Stir-fried water spinach is one of the simplest, easiest, and also cheapest vegetable dishes in Asia, which contributes to its popularity. Water spinach thrives in the waterways, rivers, lakes and swamps of tropical Southeast Asia and Southern China. The garlic and shallots or onion are stir-fried in cooking oil, then the cleaned and cut water spinach are added, stir-fried in a wok on a strong heat source with a small amount of cooking oil. The stir-frying lightly caramelises the vegetables. The seasoning sauce is added according to each preference and recipe. Some might add slices of red hot chili pepper for spicy tanginess, while fresh or dried shrimp might be added for flavour. Other recipes might add diced tofu.

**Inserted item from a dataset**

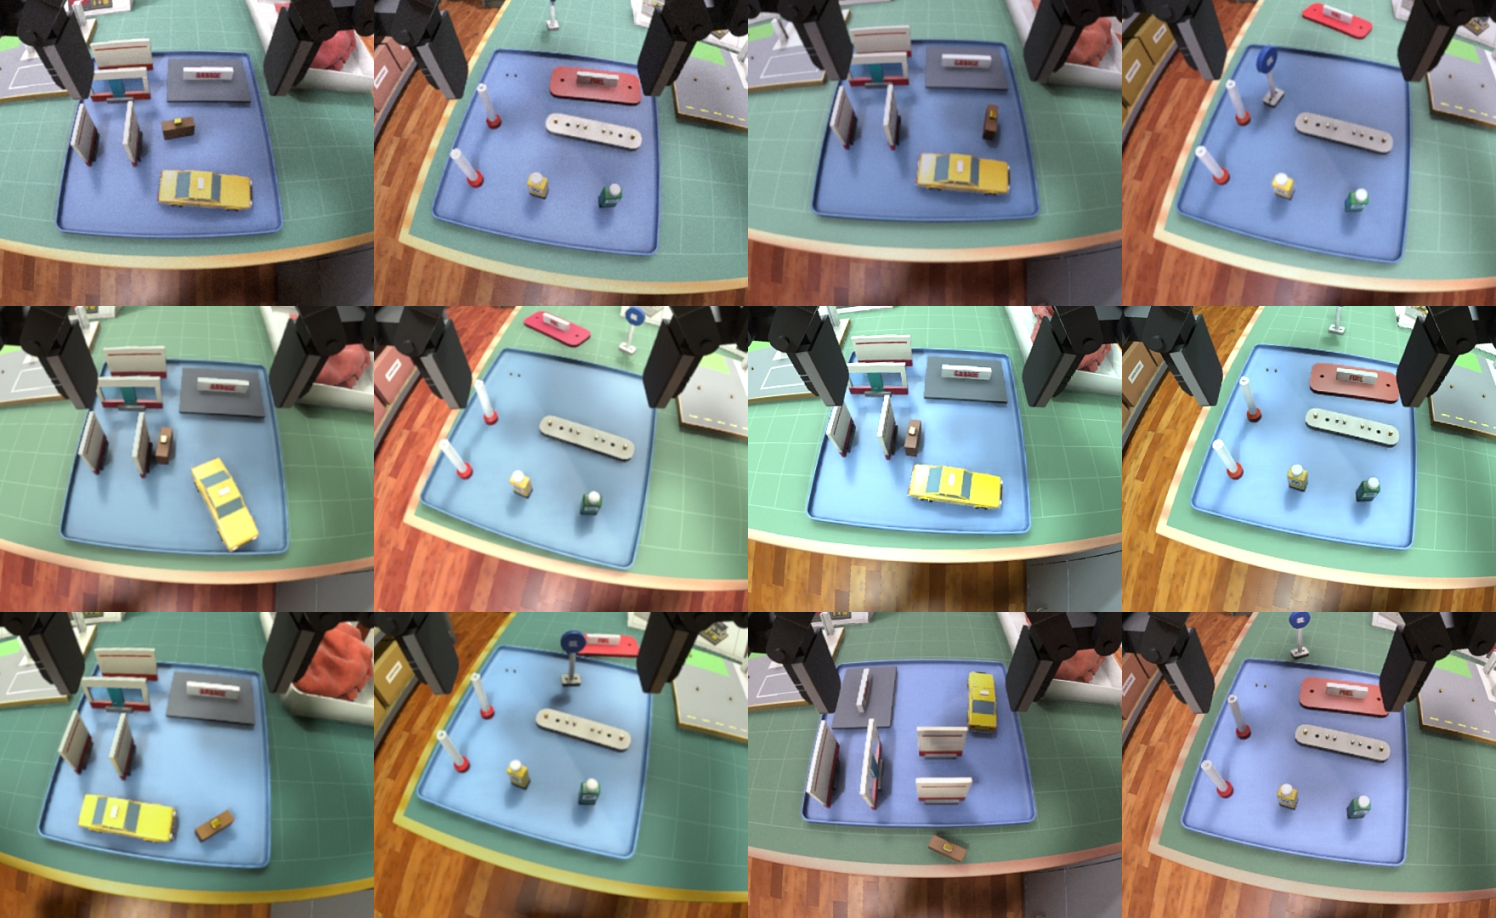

==Seasonings and variations==
Stir-fried water spinach might vary according to its seasonings. A stir-fried water spinach dish could be lightly seasoned in garlic, black pepper, fish sauce, soy sauce, oyster sauce, or in spicy chili pepper, tauco (fermented soybean paste), shrimp paste or other sauce.

The Vietnamese version uses either fish sauce or oyster sauce for seasoning, while the Indonesian and Malaysian versions seem to favour shrimp paste. The Filipino version often uses a soy sauce-vinegar seasoning mix, reminiscent of Philippine adobo seasoning, with versions that also use shrimp paste, fish sauce, or fermented fish. The Southern Chinese recipe might favour oyster sauce or fermented tofu (腐乳) seasoning. In West Java, the Chinese Indonesian version favours the use of tauco fermented soybean paste as seasoning. In Burmese cuisine, stir-fried water spinach is typically fried with diced mushrooms, garlic, onions, and fresh chilies, and seasoned with oyster sauce, chicken stock, sesame oil, and salt.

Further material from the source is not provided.